Bölüm.5

210 39 3
                                    

Hikayede geçen olay ve kurumlar tamamen hayal ürünüdür.

🚩Oy ve yorum yapmadan geçmeyin lütfen :)

                     İyi okumalar.

                          Bölüm.5


    Düştüğü yerden habersiz bir çocuk için ağlanacak nedenler çoktur.İlk canı yandığı için ayağa kalkamaz.Acı hafiflediğinde efrafında koşacığı kimsenin olmadığını görür.Yeniden yaşlar yanaklarını ıslatır.İçini çekerek durduğunda koca dünyası odasından,oynadığı parktan ibaret bu çocuk kendini okyanusa düşen bir damla gibi hisseder.Artık o damlayı kimse okyanusun suyundan ayıramaz.Artık onu canından çok sevenler bile bulamaz.
Kabus daha yeni başlar.
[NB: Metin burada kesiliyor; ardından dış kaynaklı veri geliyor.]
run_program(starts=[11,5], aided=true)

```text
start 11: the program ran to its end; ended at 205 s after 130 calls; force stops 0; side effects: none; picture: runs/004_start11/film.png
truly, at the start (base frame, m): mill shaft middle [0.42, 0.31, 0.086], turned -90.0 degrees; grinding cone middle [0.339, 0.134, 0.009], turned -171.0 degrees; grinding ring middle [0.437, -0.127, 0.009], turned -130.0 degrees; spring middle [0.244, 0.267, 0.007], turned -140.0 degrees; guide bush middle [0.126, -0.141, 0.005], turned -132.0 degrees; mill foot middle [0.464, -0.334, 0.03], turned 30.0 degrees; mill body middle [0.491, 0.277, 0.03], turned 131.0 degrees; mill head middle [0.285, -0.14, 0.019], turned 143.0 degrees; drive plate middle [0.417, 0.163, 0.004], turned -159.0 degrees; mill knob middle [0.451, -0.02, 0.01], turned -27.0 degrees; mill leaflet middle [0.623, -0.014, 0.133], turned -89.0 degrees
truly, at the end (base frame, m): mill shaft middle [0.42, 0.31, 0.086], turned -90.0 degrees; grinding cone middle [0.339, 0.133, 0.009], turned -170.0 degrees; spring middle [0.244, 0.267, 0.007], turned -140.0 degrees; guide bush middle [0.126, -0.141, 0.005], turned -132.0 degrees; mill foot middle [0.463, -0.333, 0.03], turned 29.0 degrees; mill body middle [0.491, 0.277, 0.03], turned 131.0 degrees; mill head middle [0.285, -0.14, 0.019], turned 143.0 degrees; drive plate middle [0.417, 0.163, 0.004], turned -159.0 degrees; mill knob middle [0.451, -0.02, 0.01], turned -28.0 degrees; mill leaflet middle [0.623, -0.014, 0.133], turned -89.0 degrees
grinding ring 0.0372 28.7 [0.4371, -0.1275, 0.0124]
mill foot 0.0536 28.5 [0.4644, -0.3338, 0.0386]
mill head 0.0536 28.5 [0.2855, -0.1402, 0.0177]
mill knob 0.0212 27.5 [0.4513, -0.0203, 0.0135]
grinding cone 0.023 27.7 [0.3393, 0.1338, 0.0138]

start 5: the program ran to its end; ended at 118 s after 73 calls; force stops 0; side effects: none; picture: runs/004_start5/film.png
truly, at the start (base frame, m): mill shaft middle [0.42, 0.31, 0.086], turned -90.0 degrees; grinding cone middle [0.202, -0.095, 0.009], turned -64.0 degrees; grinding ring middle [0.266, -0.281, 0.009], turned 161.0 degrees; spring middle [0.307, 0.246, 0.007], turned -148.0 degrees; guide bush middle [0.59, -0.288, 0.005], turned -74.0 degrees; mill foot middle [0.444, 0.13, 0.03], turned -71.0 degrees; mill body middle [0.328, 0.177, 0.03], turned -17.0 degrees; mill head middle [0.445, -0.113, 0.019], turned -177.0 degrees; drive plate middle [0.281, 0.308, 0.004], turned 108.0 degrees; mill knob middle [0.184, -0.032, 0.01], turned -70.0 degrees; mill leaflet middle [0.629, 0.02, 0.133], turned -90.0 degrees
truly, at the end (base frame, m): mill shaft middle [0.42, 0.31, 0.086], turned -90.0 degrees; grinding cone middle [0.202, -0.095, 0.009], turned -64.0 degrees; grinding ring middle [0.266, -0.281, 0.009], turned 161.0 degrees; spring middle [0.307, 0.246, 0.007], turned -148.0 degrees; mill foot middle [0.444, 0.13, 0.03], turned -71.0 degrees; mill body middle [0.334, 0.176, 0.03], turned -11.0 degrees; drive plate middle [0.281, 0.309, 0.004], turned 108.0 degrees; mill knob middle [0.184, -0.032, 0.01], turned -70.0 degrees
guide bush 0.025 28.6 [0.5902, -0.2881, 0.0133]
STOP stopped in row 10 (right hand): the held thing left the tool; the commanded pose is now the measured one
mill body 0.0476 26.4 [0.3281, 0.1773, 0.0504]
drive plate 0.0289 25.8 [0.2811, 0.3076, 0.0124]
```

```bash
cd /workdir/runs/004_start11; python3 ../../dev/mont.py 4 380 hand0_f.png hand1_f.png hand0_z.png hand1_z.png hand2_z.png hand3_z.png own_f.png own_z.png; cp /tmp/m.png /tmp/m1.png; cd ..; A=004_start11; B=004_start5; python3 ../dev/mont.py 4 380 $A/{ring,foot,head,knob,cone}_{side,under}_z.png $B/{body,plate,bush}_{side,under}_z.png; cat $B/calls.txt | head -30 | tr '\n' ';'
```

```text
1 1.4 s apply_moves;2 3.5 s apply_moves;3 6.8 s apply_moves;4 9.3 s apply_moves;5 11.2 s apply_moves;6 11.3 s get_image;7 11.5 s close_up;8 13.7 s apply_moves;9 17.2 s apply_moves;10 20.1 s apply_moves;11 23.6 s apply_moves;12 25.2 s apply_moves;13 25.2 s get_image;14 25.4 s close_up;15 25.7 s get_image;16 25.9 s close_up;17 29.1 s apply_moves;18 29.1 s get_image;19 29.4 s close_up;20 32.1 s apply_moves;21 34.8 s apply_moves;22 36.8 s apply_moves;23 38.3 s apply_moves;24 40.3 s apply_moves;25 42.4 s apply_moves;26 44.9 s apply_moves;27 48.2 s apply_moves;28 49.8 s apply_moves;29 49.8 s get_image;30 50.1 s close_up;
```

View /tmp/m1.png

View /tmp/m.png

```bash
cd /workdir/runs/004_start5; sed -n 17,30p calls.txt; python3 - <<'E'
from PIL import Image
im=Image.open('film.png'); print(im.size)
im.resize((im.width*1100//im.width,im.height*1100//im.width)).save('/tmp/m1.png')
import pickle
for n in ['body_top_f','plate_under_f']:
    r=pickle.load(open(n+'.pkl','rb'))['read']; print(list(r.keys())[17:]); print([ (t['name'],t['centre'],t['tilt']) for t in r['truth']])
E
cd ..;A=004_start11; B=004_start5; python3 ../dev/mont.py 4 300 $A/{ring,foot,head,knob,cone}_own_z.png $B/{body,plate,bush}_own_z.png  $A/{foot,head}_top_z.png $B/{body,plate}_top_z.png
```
Uyanmak için bile bir daha uyuyamaz.

Ben o çoçuğun kendini büyümüş sanan bir haliydim.Düştüğüm yer imkansızlıktı.
Yaşadığım dünyada kimse zamanda geriye gittiği bir güne uyanmamıştı. Ölenler çoktu.Fakat ölenler geçmişe gitmezlerdi değil mi?Bunu onlara sora bilecek birisi yoktu.Kendileri de artık anlatamaz haldeydiler.İçimden ölünce başka bir zamanda yeniden var olmaya mı başlıyoruz diye geçirdim.

Benim yaşadığımı her insan ömrünün sonunda mutalaka yaşıyor muydu?
O zaman bu kayıtlara ya da dilden dile ufakta olsa düşmez miydi?
Zamanda geriye giden birisi çıkıpta ben buraya ,size ait değil demez miydi?

Benim gibi olan birisi şimdi tam karşımdayken duyduğum engin yalnızlık hissi ortasından yarılıp parçalara ayrıldı.
Ona sor diye haykırdı iç sesim.
O da burda.Ali de seninle beraber gelmiş bu belirsiz zaman kafesine.

Yüzümde tarifi olmaz bir hissin yansıması gülümseme oluştu.Demek ki,haklılardı.Yıllardır dünyanın en büyük nimeti sandığım yalnızlık günü geldiğinde altın tepside ittiğim boşluğa dönüşe bilirdi.
O insanın hain düşmanıydı,çok şey vadedip sonra da her şeyini elinden alırdı.

Sonunda saniyelere sığdırdığım düşünceleri silip aklıma gelen ilk şeyi söyledim.

"Ben onu tanıyorum."

Mery'nin yalnızca yavaş nefeslerini duyabiliyordum."Nasıl?" Bir elimle onu kenara çektim. "Ali o." Elimi kolundan iterek bana taraf döndü.
"O bir krallık şövalyesi,avcı ve ismini de kimse bilemez." Omzumun ağaca yeniden yaslanmasıyla bakışlarımı avcılardan koparmıştım.

"Beni dinle Layla! Hem başka bir ülkeden geldiğini söylüyorsun hem de bir avcıyı tanıdığını.Kimsin sen?Bir hayin mi?"
Düştüğüm boşluktan sıçrayarak çıkmış gibi Mery'nin gözlerine kilitlendim.Karanlık simasındakı her şeyi koyu bir renge boyamıştı.

"Hayır.Ama o..." Farklı zamanda karşılaştığım bir askerdi demek istedim.Bunu anlayamazdı.
"Onu birisini benzettim.Onu tanıyor olamaz mıyım?" Öyle dikkatle fısıldıyordum ki,karşımdaki kadın bile belki de beni duymuyordu.

" Olamazsın! O canilerin isimlerini ve kim olduklarını yalnızca onlardan olanlar bilir."
Sesindeki değişim bana bir şey çok net anlatıyordu.Ben artık onun gözünde bir olası bir hayin adayıydım.
Hissettiğim gerginlikle yeniden avcılara taraf döndüm. Ali önde bize doğru geliyorlardı.Mesafe gittikçe azalıyordu.

"Bunu tartışmanın zamanı değil.Yakalanıcaz." dedim hızla.
Mery bileğimi sıkıca tuttu.Ne yaptığını anlamak için ona baktığımda gözleri sağ tarafta bir yerdeydi.
"Şimdi..." derin bir nefes aldı.Soğuk kılıç gibi keskinleşmişti.

"Şu büyük küknar ağacını görüyor musun?"
O ağacı görmeye çalıştım.Ormanın içinde hepsi bir birine benzeyen ağaçların arasında şaşırıp kalmamak elde değildi.
"Tamam.Seni yönlendirdiğim tarafa koşsan yeter." Atların huysuzlanan sesleri çok yakındaydı.